A preeminent scholar who pioneered the study of Russian avant-garde literature, Markov was responsible for such classics of the field as "The Longer Poems of Velimir Khlebnikov" (1962), "Russian Futurism: A History" (1968), "Russian Imagism, 1919–1924" (1980) and "A Commentary on the Poems of K.D. Bal'mont" (2 vols., 1998–1992).

He also published numerous anthologies of Russian verse and prose, both in Russian and in English translation, and together with Harvard University professor John Malmstad wrote the first comprehensive monograph on the poet Mikhail Kuzmin, a prominent figure in Russia's "Silver Age" of poetry in the early 20th century.

"He was one of the best-known scholars in our field," said Ronald Vroon, chair of UCLA's Department of Slavic Language and Literatures. "Many people were introduced to modernist Russian poetry through his works, especially through an influential 600-page anthology that he co-edited with American poet Merrill Sparks."

Markov is also remembered as a poet in his own right. "His verse occupies a permanent place in the canon of 20th-century Russian literature," Vroon said.

Born in 1920, Markov spent the first two decades of his life in Leningrad (today's St. Petersburg) and belonged to the generation that bore the fullest brunt of Stalinist terror, Vroon said.
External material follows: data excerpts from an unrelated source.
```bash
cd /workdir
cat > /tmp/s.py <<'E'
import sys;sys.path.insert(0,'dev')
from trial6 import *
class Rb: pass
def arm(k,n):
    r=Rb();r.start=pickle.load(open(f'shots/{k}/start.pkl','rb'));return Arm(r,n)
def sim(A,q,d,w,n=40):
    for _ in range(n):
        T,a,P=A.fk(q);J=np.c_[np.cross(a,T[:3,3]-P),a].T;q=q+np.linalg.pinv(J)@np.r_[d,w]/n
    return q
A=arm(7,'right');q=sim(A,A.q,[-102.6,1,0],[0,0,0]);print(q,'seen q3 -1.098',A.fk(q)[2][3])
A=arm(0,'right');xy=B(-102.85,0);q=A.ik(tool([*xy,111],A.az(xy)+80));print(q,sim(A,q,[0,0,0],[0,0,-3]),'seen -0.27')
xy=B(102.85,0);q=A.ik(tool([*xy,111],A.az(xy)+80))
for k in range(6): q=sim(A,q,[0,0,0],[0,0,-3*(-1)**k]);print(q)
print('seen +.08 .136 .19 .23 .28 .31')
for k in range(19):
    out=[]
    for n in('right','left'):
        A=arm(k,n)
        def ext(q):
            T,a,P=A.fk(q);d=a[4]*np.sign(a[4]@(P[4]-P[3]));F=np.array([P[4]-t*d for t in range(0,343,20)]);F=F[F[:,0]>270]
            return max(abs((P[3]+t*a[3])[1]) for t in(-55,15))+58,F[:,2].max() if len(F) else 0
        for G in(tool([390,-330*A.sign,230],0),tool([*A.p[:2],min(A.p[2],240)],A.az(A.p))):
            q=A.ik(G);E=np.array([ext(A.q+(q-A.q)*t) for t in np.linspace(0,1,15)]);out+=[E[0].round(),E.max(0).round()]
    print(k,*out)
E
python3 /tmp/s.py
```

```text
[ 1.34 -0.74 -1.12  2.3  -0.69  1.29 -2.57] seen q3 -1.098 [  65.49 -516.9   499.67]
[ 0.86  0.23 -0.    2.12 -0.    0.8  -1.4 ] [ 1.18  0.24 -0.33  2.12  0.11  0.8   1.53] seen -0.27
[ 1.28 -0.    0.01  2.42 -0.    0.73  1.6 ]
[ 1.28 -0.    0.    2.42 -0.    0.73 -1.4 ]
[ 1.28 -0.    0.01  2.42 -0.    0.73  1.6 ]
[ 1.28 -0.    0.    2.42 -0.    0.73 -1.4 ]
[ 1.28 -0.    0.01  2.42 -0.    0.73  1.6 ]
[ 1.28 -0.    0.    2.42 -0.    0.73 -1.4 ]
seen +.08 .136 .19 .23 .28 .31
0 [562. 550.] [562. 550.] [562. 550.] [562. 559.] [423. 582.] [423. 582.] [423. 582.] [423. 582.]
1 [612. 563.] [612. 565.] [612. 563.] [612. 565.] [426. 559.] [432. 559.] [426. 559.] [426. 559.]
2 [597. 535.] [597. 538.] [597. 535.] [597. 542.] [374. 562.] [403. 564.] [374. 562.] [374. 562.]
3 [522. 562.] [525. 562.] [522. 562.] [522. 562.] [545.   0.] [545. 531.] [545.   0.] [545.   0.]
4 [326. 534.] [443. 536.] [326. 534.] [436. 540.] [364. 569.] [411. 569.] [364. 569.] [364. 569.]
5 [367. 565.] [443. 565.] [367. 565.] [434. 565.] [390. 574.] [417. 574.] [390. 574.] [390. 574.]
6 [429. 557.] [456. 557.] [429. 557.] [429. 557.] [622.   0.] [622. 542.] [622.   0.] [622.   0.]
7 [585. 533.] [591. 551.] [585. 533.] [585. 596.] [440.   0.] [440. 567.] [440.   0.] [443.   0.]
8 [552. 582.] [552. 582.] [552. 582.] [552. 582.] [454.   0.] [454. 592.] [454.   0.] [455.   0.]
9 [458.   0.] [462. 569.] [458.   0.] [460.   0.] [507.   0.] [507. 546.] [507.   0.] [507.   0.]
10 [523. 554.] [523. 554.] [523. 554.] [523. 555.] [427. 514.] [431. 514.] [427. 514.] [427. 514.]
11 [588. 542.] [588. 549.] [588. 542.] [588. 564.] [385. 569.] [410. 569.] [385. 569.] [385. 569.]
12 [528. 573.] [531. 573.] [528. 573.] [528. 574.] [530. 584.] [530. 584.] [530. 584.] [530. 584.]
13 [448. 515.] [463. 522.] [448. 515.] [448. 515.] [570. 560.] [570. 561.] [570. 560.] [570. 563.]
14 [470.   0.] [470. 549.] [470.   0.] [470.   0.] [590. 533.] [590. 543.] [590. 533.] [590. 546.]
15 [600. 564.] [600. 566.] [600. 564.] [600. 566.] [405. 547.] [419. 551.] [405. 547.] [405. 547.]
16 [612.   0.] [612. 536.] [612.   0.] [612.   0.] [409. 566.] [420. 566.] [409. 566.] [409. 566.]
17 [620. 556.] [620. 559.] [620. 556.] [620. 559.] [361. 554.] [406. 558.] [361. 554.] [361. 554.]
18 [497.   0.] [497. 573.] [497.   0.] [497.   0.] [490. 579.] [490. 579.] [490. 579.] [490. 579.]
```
He lost both his father and his grandfather to the Great Purge of 1937. His mother was arrested and sent to a labor camp, from which she was released only after World War II.

In the midst of these horrors, Markov attended Leningrad State University, where he studied Germanic languages under some of the most illustrious figures in the Russian academy.

When Germany invaded the Soviet Union in the summer of 1941, Markov volunteered for military service and was assigned to an infantry artillery battalion in the Leningrad home guard, Vroon said. Only three months into the war, while serving as a courier between infantry units positioned around the Leningrad suburb of Novyi Peterhof, Markov was severely wounded by enemy fire and taken prisoner. He survived, thanks largely to the conscientiousness of a Russian doctor who cared for him at the German prisoner-of-war hospital to which he was taken in Russia. Eventually, he was removed to Germany, where he remained a POW until 1945.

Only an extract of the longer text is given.